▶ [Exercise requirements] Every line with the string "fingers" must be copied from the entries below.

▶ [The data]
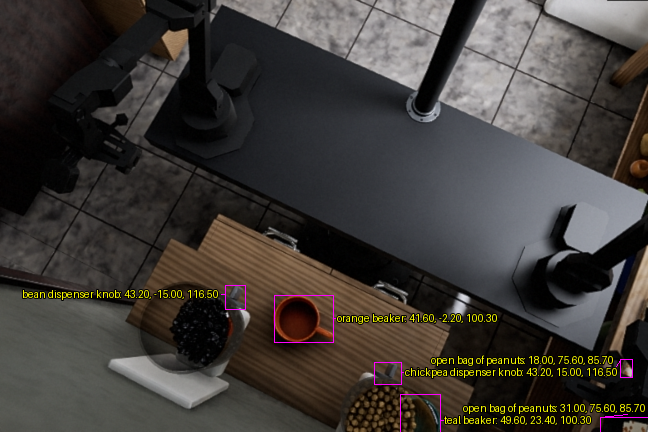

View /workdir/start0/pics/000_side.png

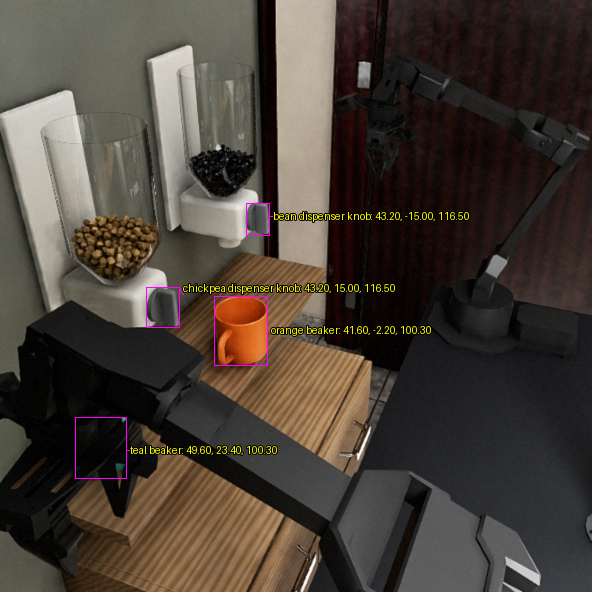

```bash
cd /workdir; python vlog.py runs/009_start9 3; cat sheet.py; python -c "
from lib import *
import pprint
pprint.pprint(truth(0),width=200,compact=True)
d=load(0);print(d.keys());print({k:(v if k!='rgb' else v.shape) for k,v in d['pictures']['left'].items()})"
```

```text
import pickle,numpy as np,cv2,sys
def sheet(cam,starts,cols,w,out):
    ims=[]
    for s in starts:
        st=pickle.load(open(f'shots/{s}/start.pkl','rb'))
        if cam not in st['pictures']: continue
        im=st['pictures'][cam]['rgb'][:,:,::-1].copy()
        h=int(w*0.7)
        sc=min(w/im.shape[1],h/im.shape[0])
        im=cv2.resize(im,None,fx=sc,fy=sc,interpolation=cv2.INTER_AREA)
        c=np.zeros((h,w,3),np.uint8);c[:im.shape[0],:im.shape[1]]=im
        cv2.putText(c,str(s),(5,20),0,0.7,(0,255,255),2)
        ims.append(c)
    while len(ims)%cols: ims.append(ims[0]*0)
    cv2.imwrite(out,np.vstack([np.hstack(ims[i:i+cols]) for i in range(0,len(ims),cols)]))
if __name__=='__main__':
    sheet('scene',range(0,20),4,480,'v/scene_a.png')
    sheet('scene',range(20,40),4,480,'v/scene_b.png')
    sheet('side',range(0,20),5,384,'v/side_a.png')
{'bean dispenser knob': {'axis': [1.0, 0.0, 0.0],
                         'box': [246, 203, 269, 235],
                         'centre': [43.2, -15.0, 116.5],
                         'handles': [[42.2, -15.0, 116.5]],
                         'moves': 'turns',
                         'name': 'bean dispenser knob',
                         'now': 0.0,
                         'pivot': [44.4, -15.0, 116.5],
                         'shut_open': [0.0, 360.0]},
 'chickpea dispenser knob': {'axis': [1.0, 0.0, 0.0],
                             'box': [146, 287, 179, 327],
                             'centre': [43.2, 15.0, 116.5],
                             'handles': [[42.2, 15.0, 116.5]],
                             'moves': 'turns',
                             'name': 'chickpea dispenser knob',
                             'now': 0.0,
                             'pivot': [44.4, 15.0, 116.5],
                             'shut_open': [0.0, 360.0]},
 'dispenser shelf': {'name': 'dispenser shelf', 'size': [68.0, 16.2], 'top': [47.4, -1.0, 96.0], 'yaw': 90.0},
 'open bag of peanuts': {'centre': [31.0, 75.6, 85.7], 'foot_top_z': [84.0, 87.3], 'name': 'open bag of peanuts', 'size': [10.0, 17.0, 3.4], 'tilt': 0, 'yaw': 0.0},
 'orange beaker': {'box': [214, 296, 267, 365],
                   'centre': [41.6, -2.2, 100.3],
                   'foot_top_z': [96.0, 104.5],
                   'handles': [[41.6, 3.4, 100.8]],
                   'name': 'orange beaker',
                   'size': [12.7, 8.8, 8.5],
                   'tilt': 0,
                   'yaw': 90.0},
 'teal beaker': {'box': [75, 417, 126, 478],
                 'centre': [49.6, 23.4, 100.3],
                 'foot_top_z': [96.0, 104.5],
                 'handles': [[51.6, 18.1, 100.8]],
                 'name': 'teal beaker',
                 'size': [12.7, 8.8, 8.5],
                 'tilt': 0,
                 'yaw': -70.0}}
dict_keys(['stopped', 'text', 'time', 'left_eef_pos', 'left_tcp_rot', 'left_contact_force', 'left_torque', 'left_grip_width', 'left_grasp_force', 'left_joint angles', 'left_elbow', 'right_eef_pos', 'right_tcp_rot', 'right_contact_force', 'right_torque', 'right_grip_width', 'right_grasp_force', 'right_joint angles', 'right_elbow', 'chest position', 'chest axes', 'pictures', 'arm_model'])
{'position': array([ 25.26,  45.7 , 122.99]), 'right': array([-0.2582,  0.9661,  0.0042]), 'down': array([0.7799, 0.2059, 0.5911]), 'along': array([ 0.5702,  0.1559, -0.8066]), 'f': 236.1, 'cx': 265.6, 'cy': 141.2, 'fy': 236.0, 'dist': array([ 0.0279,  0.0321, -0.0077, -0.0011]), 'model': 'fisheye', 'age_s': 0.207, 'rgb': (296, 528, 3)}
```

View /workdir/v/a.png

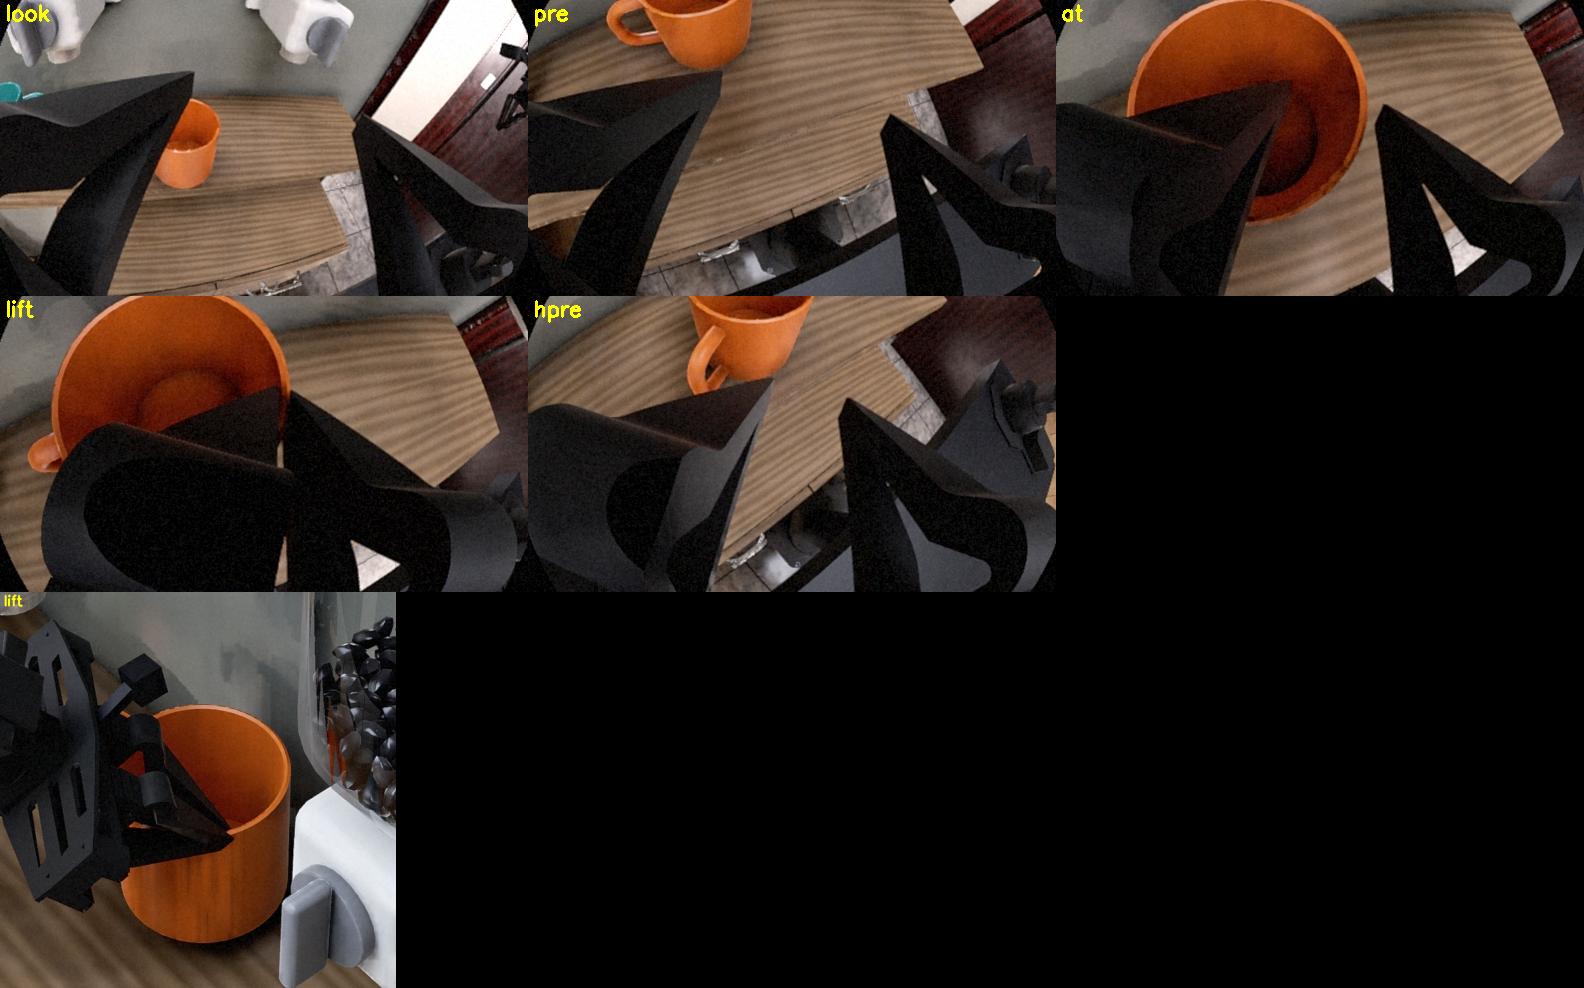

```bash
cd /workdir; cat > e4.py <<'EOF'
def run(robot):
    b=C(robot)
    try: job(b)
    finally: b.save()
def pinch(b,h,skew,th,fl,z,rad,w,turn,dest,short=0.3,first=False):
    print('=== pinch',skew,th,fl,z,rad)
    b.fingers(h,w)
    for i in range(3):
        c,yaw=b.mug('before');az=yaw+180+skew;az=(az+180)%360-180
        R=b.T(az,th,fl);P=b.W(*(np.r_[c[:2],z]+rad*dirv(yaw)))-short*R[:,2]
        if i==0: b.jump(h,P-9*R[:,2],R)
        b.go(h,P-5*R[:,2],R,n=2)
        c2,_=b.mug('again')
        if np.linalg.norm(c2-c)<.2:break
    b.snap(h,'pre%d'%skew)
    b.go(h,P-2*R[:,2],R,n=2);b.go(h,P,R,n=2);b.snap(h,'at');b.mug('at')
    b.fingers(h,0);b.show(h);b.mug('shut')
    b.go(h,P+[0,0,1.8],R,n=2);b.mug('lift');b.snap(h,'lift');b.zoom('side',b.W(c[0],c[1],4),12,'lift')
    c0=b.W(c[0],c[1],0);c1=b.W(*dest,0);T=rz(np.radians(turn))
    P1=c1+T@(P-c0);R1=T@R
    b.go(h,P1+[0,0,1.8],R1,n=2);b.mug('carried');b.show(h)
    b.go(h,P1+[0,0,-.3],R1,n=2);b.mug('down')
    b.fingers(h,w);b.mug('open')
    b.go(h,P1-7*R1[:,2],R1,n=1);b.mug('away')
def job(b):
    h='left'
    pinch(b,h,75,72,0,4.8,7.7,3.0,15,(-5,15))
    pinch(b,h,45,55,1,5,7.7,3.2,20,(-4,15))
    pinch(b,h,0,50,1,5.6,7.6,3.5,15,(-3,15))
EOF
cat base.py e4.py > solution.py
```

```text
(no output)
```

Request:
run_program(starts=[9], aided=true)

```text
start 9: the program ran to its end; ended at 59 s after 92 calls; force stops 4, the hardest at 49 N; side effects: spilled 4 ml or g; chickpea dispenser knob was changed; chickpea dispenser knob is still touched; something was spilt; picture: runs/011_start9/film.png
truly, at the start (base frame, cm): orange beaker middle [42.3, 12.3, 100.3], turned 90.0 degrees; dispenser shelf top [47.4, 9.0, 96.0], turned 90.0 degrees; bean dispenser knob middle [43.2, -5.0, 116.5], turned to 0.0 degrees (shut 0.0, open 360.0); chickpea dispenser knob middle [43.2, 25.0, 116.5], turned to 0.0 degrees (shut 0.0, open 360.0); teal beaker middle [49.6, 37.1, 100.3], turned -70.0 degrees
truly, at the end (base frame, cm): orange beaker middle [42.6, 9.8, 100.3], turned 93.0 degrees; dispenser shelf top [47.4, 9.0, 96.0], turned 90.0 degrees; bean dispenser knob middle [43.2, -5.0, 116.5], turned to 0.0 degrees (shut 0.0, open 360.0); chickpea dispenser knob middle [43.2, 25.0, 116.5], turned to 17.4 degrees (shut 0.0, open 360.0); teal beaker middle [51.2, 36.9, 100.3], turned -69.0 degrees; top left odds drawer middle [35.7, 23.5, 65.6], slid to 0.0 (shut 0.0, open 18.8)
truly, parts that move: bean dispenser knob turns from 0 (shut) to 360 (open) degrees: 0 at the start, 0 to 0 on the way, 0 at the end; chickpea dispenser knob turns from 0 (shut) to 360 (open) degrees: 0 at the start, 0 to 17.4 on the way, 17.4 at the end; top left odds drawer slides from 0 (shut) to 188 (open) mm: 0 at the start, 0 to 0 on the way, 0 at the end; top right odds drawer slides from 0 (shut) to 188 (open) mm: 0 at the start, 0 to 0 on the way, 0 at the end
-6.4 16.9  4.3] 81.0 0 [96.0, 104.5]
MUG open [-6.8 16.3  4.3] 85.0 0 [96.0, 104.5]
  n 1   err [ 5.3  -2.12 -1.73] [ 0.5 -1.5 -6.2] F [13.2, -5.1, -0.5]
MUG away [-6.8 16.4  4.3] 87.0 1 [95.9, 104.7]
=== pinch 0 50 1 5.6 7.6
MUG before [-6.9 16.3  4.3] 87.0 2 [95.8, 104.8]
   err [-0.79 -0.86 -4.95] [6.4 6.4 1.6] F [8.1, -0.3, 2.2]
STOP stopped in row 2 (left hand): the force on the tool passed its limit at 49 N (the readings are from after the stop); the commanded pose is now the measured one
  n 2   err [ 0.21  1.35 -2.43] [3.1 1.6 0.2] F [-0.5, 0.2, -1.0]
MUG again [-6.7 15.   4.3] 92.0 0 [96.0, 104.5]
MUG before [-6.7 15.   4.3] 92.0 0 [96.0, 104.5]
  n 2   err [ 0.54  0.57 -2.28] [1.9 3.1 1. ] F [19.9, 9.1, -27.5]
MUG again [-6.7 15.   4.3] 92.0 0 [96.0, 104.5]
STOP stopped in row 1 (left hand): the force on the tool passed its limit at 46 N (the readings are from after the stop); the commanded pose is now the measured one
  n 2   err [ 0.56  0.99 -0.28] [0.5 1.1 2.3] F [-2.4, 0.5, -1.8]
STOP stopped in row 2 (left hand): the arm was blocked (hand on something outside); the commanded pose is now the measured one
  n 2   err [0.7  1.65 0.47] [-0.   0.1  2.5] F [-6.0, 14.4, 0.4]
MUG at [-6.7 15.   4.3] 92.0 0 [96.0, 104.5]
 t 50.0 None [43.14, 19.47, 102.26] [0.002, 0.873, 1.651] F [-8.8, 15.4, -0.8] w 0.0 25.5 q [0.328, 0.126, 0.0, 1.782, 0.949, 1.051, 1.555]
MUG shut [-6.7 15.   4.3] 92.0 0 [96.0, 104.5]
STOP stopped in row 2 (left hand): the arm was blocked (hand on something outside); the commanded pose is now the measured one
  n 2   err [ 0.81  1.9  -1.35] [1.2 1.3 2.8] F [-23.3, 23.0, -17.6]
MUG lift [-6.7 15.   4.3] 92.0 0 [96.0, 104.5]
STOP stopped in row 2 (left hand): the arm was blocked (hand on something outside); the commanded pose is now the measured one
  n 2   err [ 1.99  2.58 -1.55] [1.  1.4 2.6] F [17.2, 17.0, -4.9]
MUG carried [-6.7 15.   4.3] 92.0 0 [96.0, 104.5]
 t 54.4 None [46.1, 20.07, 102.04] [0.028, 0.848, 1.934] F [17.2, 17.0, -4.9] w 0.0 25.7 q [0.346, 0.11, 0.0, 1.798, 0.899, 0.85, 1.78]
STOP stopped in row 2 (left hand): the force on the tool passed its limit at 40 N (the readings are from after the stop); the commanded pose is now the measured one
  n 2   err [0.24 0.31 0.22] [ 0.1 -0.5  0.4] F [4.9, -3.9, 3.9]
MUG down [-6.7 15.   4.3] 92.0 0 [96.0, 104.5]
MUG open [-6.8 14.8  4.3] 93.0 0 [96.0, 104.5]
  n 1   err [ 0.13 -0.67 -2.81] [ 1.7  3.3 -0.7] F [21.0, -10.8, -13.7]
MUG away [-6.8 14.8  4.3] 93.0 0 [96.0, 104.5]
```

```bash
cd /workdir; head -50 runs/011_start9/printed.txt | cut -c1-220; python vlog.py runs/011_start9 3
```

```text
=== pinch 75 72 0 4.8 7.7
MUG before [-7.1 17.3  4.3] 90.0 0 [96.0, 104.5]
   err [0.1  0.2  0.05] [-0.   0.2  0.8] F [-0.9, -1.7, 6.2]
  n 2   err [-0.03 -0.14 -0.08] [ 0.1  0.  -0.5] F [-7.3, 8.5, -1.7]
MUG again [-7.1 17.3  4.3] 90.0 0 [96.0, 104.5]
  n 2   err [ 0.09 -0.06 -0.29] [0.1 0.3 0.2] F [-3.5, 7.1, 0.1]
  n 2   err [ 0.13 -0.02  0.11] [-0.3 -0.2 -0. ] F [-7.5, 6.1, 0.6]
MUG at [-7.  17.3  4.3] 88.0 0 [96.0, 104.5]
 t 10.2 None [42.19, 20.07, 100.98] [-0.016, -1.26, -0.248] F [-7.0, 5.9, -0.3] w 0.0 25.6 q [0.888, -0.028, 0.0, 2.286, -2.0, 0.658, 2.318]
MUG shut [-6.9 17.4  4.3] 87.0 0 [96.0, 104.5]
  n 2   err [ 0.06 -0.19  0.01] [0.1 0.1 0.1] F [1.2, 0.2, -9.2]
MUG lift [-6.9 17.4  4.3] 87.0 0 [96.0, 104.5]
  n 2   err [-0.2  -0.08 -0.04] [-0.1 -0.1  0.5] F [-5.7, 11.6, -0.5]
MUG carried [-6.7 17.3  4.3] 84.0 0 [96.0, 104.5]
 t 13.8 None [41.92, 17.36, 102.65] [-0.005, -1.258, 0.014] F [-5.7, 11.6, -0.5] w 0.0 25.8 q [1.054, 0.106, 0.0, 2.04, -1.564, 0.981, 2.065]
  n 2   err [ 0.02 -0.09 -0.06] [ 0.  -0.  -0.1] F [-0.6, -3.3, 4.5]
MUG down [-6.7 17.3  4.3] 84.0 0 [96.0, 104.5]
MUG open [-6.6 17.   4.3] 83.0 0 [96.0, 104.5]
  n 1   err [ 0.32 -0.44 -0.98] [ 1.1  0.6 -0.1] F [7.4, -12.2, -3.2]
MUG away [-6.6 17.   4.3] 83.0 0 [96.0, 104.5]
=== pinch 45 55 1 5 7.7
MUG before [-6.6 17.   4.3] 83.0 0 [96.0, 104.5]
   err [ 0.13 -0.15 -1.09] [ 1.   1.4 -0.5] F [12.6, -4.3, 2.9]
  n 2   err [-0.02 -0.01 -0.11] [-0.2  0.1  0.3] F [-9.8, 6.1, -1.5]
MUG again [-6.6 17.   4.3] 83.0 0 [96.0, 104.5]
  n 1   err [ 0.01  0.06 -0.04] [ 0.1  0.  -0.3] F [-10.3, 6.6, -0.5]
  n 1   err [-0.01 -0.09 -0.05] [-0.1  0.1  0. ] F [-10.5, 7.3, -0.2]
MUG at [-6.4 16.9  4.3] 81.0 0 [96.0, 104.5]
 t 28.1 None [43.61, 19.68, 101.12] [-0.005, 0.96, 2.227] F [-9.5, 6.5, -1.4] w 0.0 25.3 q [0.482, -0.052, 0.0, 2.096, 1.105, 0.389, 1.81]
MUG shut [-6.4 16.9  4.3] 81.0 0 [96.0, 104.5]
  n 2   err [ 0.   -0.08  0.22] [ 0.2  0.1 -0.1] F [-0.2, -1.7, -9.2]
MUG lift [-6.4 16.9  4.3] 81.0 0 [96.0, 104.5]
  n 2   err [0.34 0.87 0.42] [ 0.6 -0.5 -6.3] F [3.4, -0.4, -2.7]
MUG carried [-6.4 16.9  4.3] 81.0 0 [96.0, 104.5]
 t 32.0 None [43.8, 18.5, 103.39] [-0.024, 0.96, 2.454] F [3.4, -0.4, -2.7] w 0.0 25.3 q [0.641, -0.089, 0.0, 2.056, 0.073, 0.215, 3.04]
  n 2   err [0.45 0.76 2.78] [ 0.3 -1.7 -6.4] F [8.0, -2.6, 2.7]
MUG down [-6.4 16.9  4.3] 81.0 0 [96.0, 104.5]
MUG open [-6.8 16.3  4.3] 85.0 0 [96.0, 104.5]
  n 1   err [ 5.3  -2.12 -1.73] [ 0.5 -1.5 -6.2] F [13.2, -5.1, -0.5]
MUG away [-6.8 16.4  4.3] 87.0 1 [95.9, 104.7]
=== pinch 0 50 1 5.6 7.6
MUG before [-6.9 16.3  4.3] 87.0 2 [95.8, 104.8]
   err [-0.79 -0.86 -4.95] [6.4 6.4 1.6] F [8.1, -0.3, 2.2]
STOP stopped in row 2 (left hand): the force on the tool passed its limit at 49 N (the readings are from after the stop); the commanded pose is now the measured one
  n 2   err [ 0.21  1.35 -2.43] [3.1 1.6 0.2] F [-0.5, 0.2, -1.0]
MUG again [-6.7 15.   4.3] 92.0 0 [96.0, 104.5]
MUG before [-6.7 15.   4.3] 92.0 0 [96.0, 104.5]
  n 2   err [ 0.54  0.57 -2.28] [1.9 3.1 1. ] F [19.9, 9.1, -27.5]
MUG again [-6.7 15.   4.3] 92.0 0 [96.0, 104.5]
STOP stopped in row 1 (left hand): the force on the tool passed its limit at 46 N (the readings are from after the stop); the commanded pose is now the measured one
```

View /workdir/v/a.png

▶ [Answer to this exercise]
    b.fingers(h,w)
    b.fingers(h,0);b.show(h);b.mug('shut')
    b.fingers(h,w);b.mug('open')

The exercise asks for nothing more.